We previously showed that the herpes simplex virus 1 (HSV-1) tegument protein VP11/12 activates the lymphocyte-specific Src family kinase (SFK) Lck and is tyrosine phosphorylated in an Lck-dependent manner during T cell infection. We now extend these findings to show that ectopic expression of Lck induces robust tyrosine phosphorylation of VP11/12 in Vero cells, strongly suggesting that VP11/12 participates in an Lck-mediated signaling pathway as a substrate of Lck or a kinase activated by Lck. We sought to elucidate signaling events downstream of VP11/12-SFK interactions. SFKs lie upstream of the canonical phosphoinositide 3-kinase (PI3K)-Akt pathway in signaling emanating from immune receptors, growth factor receptors, and polyomavirus middle T antigen. Here, we show that VP11/12 is required for virus-induced activation of PI3K-Akt signaling in HSV-infected Jurkat T cells and primary fibroblasts. VP11/12 interacts with PI3K or PI3K signaling complexes during infection, suggesting that VP11/12 activates PI3K directly. SFK activity is required for tyrosine phosphorylation of VP11/12, VP11/12-PI3K interactions, and Akt activation in infected fibroblasts, suggesting that SFK-dependent phosphorylation of VP11/12 is required for interactions with downstream signaling effectors. Akt controls many biological functions, including cell survival, cell motility, and translation, but it is currently unclear which Akt targets are modulated by VP11/12 during infection. Although the Akt target mTORC1 is activated during HSV-1 infection, VP11/12 is not required for this effect, implying that one or more additional viral proteins regulate this pathway. Further studies are therefore required to determine which Akt targets and associated biological functions are uniquely modulated by VP11/12.
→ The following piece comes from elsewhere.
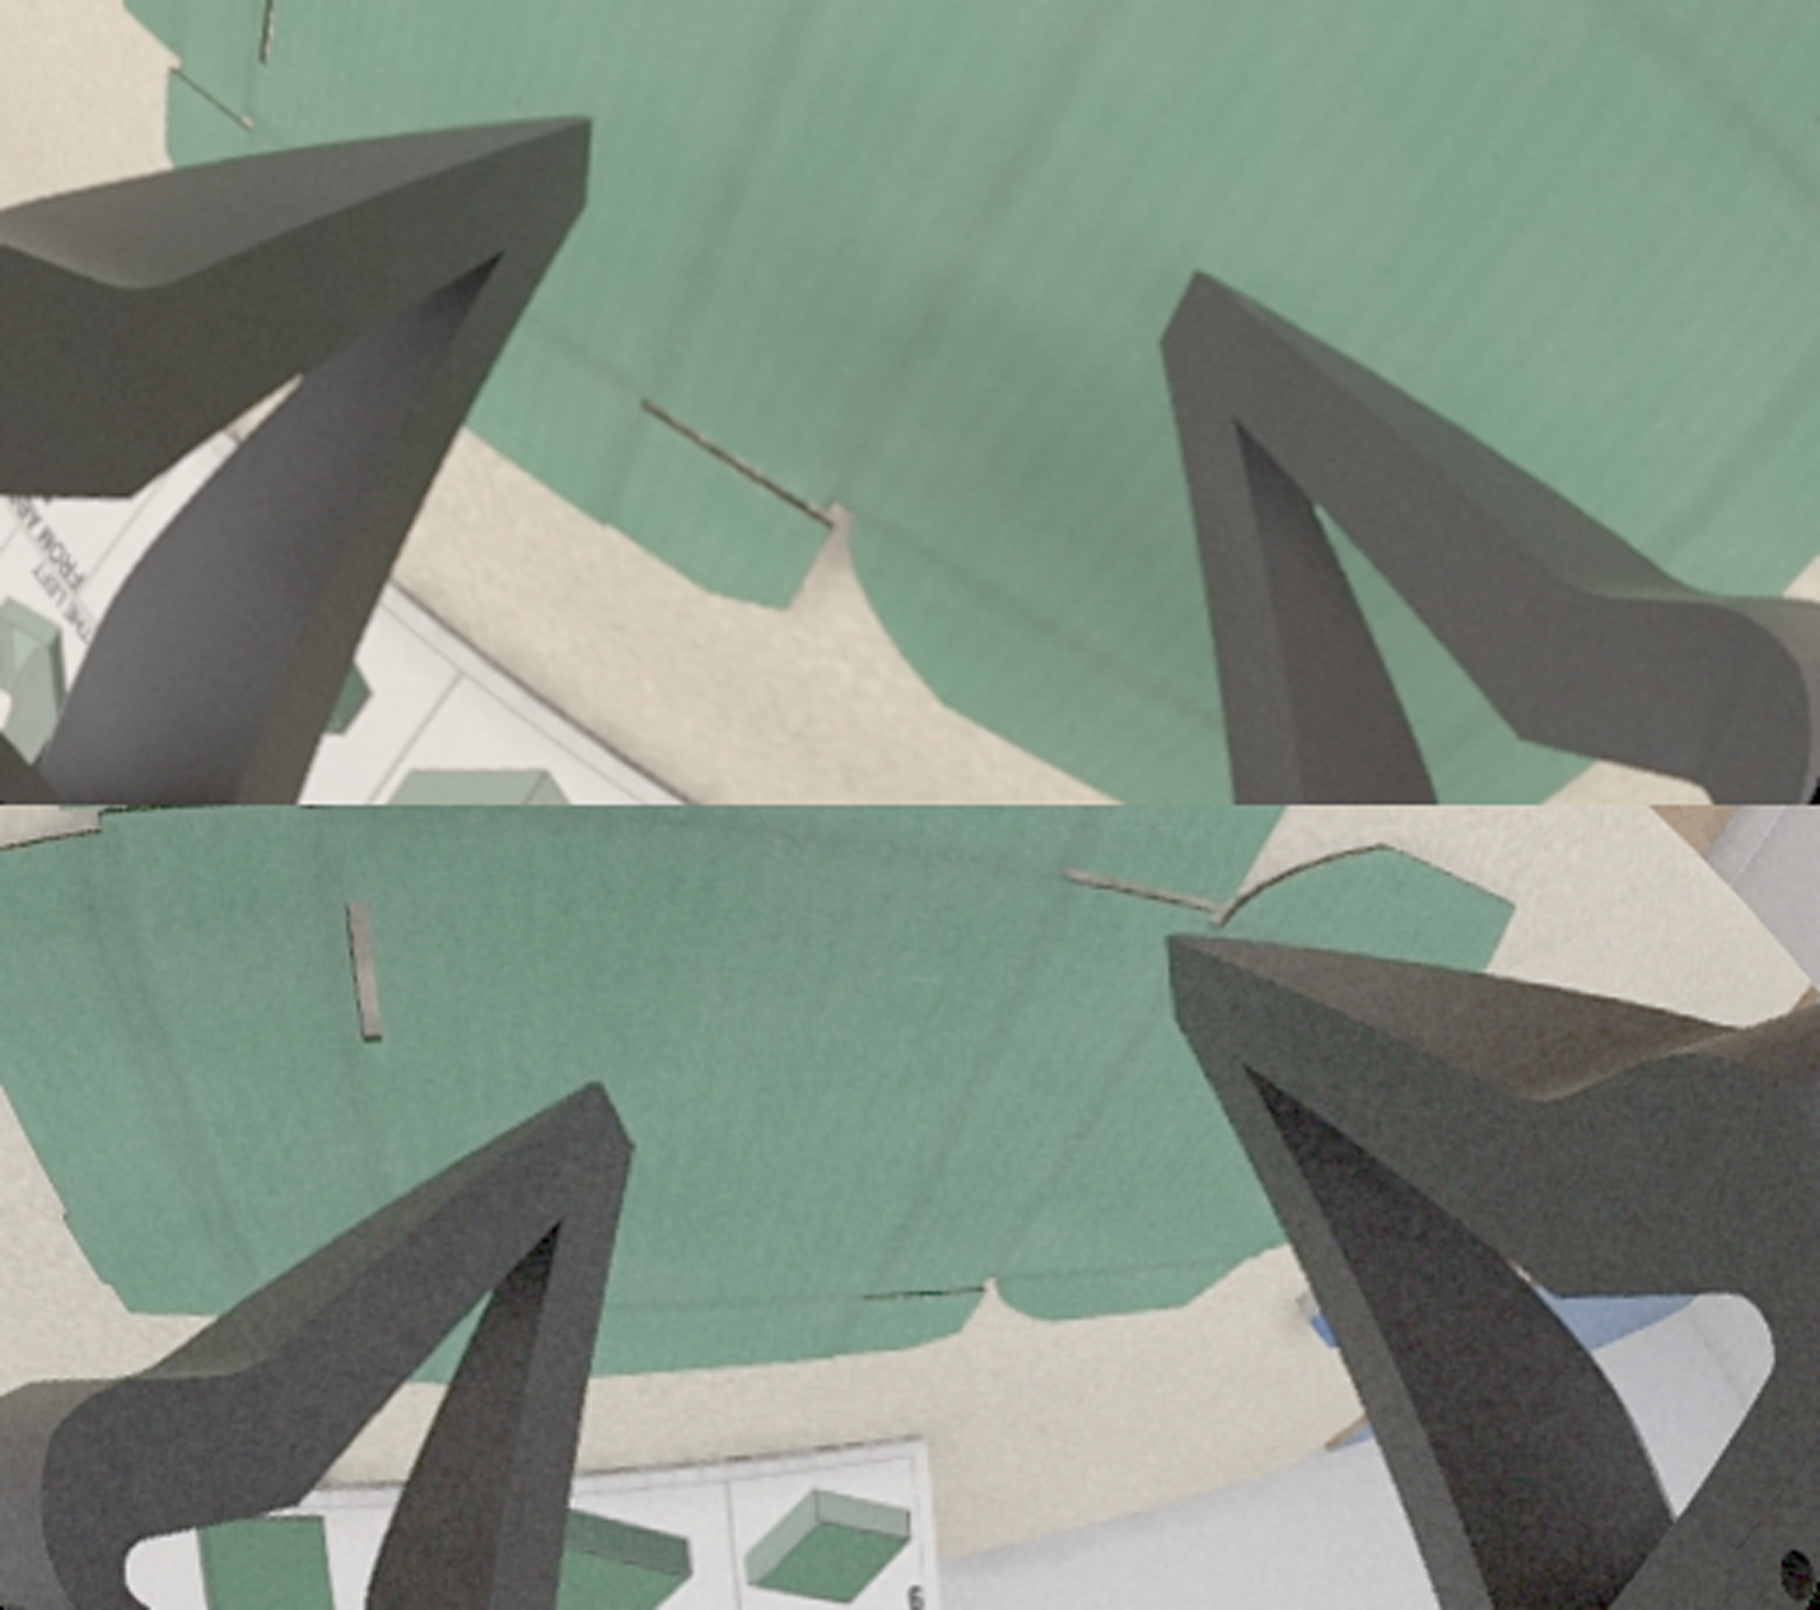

Herpes simplex virus requires VP11/12 to induce phosphorylation of the activation loop tyrosine (Y394) of the Src family kinase Lck in T lymphocytes

Herpes simplex virus (HSV) tegument proteins are released into the cytoplasm during viral entry and hence are among the first viral proteins encountered by an infected cell. Despite the implied importance of these proteins in the evasion of host defenses, the function of some, like virion protein 11/12 (VP11/12), have not been clearly defined. Previously, we reported that VP11/12 is strongly tyrosine phosphorylated during the infection of lymphocytes but not in fibroblasts or an epithelial cell line (G. Zahariadis, M. J. Wagner, R. C. Doepker, J. M. Maciejko, C. M. Crider, K. R. Jerome, and J. R. Smiley, J. Virol. 82:6098-6108, 2008). We also showed that tyrosine phosphorylation depends in part on the activity of the lymphocyte-specific Src family kinase (SFK) Lck in Jurkat T cells. These data suggested that VP11/12 is a substrate of Lck and that Lck is activated during HSV infection. Here, we show that HSV infection markedly increases the fraction of Lck phosphorylated on its activation loop tyrosine (Y394), a feature characteristic of activated Lck. A previous report implicated the immediate-early protein ICP0 and the viral serine/threonine kinases US3 and UL13 in the induction of a similar activated phenotype of SFKs other than Lck in fibroblasts and suggested that ICP0 interacts directly with SFKs through their SH3 domain. However, we were unable to detect an interaction between ICP0 and Lck in T lymphocytes, and we show that ICP0, US3, and UL13 are not strictly required for Lck activation. In contrast, VP11/12 interacted with Lck or Lck signaling complexes and was strictly required for Lck activation during HSV infection. Thus, VP11/12 likely modulates host cell signaling pathways for the benefit of the virus.